The entire group took a tour to learn about the 11th Street Bridge Park in DC, which has allocated more funding toward workforce development, homeownership initiatives, support for arts and culture, and small business support than the actual concrete and steel of the ambitious new park breaking ground next year. This is one exciting example of how a community-centric plan can bolster development while providing support for long-time residents. The project’s Equitable Development Plan is an excellent blueprint for other communities because it demonstrates how investing in relationships can shape a development project. For more information, check out this short video outlining the project’s seven-step process in engaging local residents.

These kinds of investments in people build stability, ensuring that communities benefit from improvements without being displaced, and send a powerful signal that the existing residents matter just as much as the shiny new infrastructure.

4. You cannot use yesterday’s tools of exclusion to prevent displacement today

Many urban planning practices of the past, such as redlining, highway construction, restrictive zoning, and mandatory minimum lot sizes were tools of exclusion that fueled displacement and systemic inequities. Today, efforts to prevent displacement must actively dismantle these outdated methods, replacing them with inclusive, community-driven strategies. Those same tools can’t be used to prevent displacement. Instead, cities must use tools like equitable development plans, anti-displacement policies, and strong ongoing community engagement to ensure that future growth benefits existing residents, particularly those most vulnerable to displacement. True progress requires a shift in both mindset and approach, focusing on equity and inclusivity.

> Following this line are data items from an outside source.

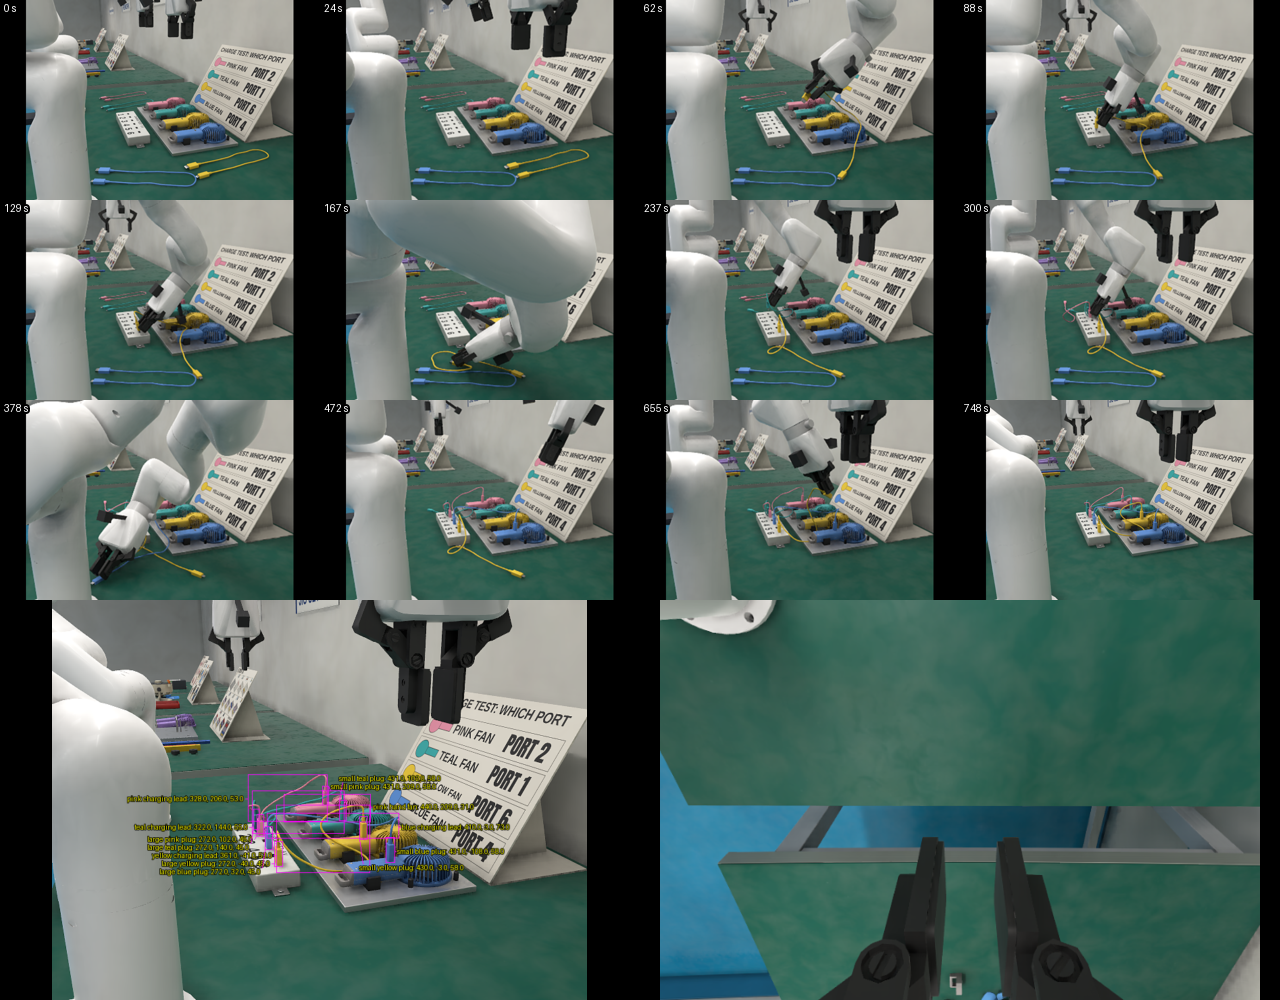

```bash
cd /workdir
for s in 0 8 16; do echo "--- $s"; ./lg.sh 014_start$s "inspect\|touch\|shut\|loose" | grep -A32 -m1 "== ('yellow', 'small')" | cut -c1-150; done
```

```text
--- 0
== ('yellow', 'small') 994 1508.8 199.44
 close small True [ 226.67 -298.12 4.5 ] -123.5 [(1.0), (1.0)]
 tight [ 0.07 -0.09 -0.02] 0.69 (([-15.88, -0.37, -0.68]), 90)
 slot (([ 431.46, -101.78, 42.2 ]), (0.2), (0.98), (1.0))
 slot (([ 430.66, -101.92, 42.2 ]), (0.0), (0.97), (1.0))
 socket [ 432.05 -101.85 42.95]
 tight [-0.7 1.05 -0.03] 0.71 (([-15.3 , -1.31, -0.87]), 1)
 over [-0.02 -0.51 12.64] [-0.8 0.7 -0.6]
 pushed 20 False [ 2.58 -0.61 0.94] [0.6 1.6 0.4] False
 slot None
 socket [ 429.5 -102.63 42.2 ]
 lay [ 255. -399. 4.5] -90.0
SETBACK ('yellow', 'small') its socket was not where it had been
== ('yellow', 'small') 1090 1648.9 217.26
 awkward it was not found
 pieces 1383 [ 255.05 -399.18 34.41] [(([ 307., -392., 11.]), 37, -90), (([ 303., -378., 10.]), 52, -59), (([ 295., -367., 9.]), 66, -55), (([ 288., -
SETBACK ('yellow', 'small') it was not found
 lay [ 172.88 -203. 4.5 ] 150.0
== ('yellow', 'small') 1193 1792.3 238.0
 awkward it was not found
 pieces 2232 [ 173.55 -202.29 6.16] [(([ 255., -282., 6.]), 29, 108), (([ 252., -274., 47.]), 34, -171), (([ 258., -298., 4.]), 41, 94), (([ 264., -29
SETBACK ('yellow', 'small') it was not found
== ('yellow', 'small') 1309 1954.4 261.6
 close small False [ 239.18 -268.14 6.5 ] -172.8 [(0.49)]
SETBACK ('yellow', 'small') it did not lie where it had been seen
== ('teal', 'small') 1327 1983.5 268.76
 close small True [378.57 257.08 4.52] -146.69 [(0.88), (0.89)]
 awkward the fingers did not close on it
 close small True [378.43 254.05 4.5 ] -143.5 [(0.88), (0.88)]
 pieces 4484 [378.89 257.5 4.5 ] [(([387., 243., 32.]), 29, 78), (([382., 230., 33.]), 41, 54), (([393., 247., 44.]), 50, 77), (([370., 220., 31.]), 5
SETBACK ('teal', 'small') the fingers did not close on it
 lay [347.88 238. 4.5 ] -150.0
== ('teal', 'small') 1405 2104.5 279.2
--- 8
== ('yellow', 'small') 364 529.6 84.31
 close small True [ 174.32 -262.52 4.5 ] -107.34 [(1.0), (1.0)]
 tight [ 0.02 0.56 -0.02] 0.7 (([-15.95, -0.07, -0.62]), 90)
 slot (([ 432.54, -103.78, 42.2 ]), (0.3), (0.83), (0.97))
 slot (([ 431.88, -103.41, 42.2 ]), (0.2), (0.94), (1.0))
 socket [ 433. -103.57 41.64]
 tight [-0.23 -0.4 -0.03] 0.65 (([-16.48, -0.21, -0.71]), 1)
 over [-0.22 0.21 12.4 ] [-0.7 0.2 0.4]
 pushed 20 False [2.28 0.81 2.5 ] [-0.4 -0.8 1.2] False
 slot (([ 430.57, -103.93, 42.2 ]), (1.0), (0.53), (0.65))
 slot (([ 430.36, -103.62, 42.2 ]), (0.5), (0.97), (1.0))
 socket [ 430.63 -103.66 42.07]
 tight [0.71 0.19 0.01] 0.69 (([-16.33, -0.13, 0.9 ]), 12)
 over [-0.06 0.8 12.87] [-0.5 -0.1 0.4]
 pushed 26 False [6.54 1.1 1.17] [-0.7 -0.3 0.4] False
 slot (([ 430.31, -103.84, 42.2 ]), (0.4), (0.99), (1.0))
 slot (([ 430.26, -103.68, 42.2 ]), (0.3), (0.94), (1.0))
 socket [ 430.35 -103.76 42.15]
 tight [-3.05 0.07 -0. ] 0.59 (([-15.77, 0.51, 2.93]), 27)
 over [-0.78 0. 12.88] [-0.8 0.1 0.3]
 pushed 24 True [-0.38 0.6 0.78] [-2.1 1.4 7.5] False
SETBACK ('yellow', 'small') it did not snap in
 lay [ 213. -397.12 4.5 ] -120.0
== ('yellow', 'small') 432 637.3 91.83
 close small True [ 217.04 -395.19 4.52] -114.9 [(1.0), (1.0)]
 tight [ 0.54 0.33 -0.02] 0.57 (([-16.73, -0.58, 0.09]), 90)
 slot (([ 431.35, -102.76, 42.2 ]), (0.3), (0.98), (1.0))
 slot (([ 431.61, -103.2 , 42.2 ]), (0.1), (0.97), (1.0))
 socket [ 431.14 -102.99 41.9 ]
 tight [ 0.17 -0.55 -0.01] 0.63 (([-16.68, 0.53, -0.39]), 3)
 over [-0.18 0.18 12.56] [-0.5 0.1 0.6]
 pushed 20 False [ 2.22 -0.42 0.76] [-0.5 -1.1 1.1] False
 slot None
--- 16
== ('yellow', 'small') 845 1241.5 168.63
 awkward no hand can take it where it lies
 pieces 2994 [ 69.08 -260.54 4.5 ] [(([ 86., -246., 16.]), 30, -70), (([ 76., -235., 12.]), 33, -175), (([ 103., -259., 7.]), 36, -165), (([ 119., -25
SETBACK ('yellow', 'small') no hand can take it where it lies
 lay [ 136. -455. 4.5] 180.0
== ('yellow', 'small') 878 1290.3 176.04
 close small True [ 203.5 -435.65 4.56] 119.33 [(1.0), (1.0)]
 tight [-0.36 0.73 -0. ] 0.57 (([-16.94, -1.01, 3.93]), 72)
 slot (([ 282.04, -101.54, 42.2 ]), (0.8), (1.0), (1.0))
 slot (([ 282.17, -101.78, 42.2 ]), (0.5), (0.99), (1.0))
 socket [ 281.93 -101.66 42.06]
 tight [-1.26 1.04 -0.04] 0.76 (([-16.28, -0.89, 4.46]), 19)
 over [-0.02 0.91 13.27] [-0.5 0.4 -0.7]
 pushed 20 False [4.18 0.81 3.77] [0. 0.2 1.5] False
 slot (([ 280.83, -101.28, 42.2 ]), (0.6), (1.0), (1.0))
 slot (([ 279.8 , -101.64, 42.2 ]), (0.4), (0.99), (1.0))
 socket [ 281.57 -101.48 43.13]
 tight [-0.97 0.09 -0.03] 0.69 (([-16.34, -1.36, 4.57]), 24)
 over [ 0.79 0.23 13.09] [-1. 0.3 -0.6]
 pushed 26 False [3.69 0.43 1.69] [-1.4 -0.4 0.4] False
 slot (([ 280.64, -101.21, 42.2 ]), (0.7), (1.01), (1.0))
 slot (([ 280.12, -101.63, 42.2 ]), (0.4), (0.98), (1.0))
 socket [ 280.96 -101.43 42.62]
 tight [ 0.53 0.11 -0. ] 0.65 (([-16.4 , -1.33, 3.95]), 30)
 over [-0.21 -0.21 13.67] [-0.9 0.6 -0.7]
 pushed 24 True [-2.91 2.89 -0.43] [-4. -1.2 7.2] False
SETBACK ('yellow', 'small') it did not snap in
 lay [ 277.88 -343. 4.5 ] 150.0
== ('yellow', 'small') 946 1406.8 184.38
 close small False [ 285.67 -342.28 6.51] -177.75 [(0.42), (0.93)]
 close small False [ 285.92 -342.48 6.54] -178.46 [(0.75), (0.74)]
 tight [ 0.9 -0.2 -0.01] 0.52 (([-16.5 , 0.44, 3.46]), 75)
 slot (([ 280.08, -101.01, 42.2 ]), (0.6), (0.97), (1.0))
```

“While we talk about repairing damage from past infrastructure projects, new investments continue to create harm. This duality must be addressed with every project. We must stop repeating the mistakes of the past and actively work to prevent future displacement and disruption.” – Chris Mobley, Deputy Director of the Department of Planning and Economic Development for the City of Orange Township

4. It’s okay not to have an answer or to say “I don’t know”

Something that came as a surprise to me was that acknowledging that you don’t have all the answers can actually build trust within a community. When leaders or planners admit they don’t know something, it shows humility and a willingness to learn. This fosters stronger relationships, invites collaboration rather than imposing top-down decisions, and can be a bridge to finding the right answers together. It signals that you’re committed to a thorough, thoughtful process alongside the community rather than rushing into potentially harmful decisions.

All in all, being surrounded by this group of passionate planners, advocates, and city leaders showed me that preventing displacement and building trust in a community is not easy, but when done right, it can be a vessel for new growth, opportunity, and prosperity. I realized that rebuilding and reconnecting communities that have been divided isn’t just about repairing physical damage—it’s about addressing racial and social inequities that have long been embedded in our systems. That process takes time and persistence, and the willingness of every single individual in the cohort to keep showing up, even when progress feels slow, was one of the most powerful takeaways of all.